Happy birthday, Paul Sand (Paul Sanchez, b. 1932). I became intrigued by this massive 1974 TV Guide spread. I recognized the face, but not the name, and certainly not the show they were hyping, which was called Friends and Lovers. It turns out there’s a “there” there, and it’s a heck of a there.
Sand is nearly as “inner circle Second City” as it is possible to be. As a kid in Santa Monica he studied and performed with Viola Spolin, inventor of theatre games and mother of Second City founder Paul Sills. Paul Sand and Paul Sills must have gotten confused with each other many times over the years! When Sills founded Second City in Chicago circa 1960, Sand was one of the founding members. When Second City brought a revue to Broadway in 1961, Sand was in the cast, along with Alan Arkin and Barbara Harris.
In 1966 Sand starred in the off-Broadway revue The Mad Show with Joanne Worley and Linda Lavin, went in as a sub in the original Broadway production of Neil Simon’s The Star Spangled Girl, and had a role on Bewitched. He won a Tony for his work in the Broadway production of Paul Sills’ Story Theatre (1970-71). This led to a memorable guest shot on The Mary Tyler Moore Show (1970) and several appearances on The Carol Burnett Show (1972-74). Those last two were likely among the many places you’ve seen him, that is, if you do indeed recognize him. He was also in the movies The Hot Rock (1972) and The Second Coming of Suzanne (1974).

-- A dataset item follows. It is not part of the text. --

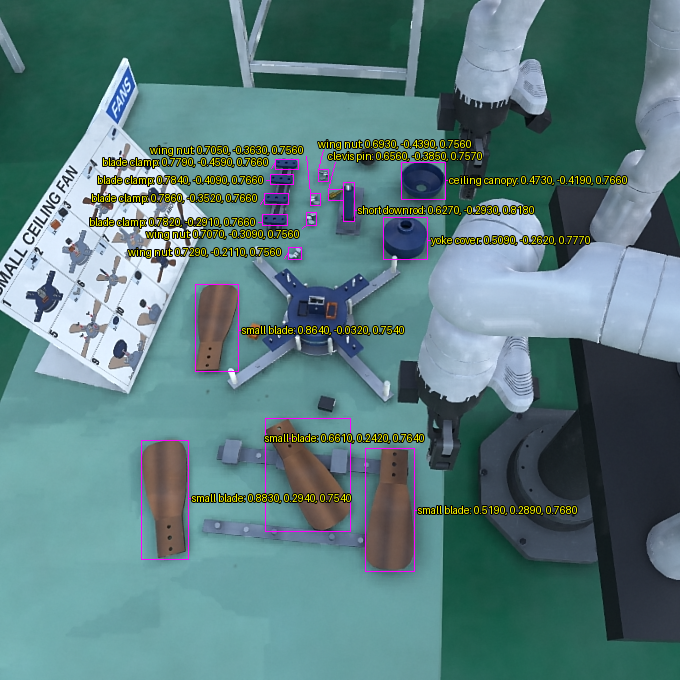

In 1974, MTM Enterprises devised a new sitcom for him to star in, headed up by James L. Brooks and Allan Burns. Friends and Lovers featured Sand as a shy, self-deprecating double bass player with a Boston symphony orchestra. Also in the cast were Michael Pataki, Penny Marshall, Steve Landesberg, and Jack Gilford. The plots (much like on The Mary Tyler Moore Show) show were about Sand’s dating travails, as he gets harrassed and advised by his brother (Pataki) and sister-in-law (Marshall.)
The show only last 15 episodes. Even more surprising, it flopped despite getting the very best slot in the weekly schedule, following All in the Family. And MTM was a hit factory which until then could do no wrong. The consensus was that the show, while not bad, was simply lackluster, disappointing. I had a look at the credit sequence on Youtube; even the credit sequence is not compelling. I saw an interview with Burns in which he plausibly gives as the reason, the fact that the MTM staff was spread too thin at the time. In 1974 they were already juggling The Mary Tyler Moore Show, The Bob Newhart Show, Rhoda and The Texas Wheelers. Phyllis, Doc, The Bob Crane Show, and The Tony Randall Show would soon follow. Seems like Friends and Lovers was churned out in a somewhat perfunctory manner in the midst of all that, though the cast was probably great. (At this writing it’s not accessible)
When the show tanked, Sand hardly disappeared. He merely became ubiquitous. He was on Wonder Woman, The Love Boat, Supertrain, Taxi, Laverne and Shirley, Alice, Trapper John MD, St Elsewhere, Magnum PI etc etc. and the occasional movie like The Main Event (1979), Wholly Moses! (1980), and that Village People/ Nancy Walker masterwork Can’t Stop the Music (1980). His most recent credit is from 2015.